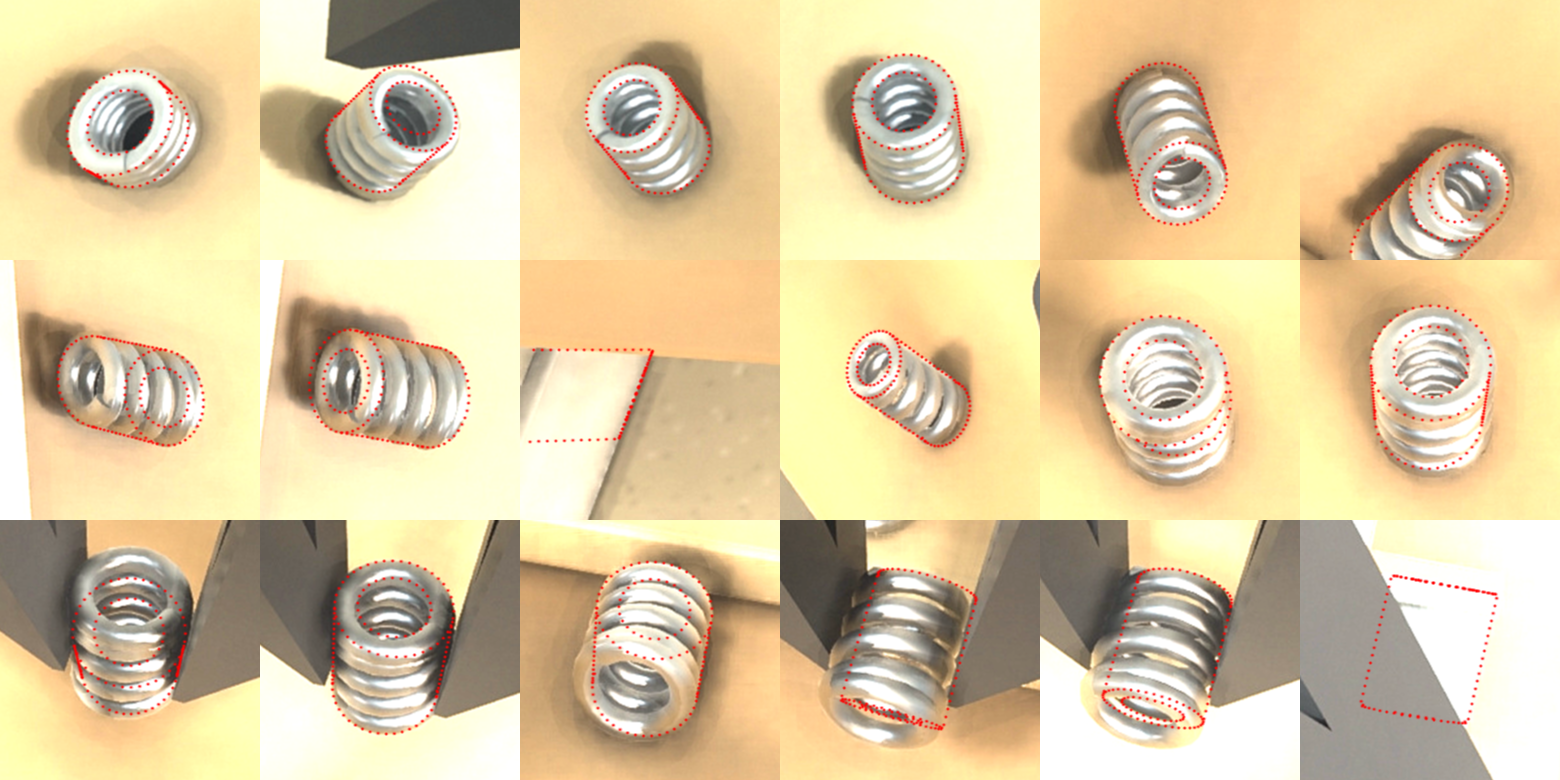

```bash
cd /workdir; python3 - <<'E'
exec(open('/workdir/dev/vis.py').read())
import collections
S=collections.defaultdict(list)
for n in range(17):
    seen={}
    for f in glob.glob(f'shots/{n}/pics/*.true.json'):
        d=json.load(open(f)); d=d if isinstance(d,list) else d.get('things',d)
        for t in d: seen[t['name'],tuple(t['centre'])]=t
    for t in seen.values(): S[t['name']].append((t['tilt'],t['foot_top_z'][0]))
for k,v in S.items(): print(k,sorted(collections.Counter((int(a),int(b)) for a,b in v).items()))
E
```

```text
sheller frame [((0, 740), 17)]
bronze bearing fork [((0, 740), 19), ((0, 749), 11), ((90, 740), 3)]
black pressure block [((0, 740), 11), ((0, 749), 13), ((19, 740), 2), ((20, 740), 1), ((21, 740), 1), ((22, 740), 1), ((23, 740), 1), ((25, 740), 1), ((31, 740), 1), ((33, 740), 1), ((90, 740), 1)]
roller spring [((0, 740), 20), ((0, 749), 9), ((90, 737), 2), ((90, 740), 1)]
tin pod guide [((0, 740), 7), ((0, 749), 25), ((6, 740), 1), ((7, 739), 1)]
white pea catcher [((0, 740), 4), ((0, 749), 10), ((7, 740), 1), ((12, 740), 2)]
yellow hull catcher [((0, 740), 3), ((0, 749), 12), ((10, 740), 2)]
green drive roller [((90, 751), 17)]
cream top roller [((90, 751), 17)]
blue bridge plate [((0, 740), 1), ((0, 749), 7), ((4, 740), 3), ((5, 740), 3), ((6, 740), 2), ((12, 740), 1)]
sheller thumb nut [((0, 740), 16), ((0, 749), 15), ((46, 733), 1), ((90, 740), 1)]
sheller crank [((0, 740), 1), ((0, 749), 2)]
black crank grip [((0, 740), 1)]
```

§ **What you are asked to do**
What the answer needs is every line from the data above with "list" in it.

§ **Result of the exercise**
S=collections.defaultdict(list)
        d=json.load(open(f)); d=d if isinstance(d,list) else d.get('things',d)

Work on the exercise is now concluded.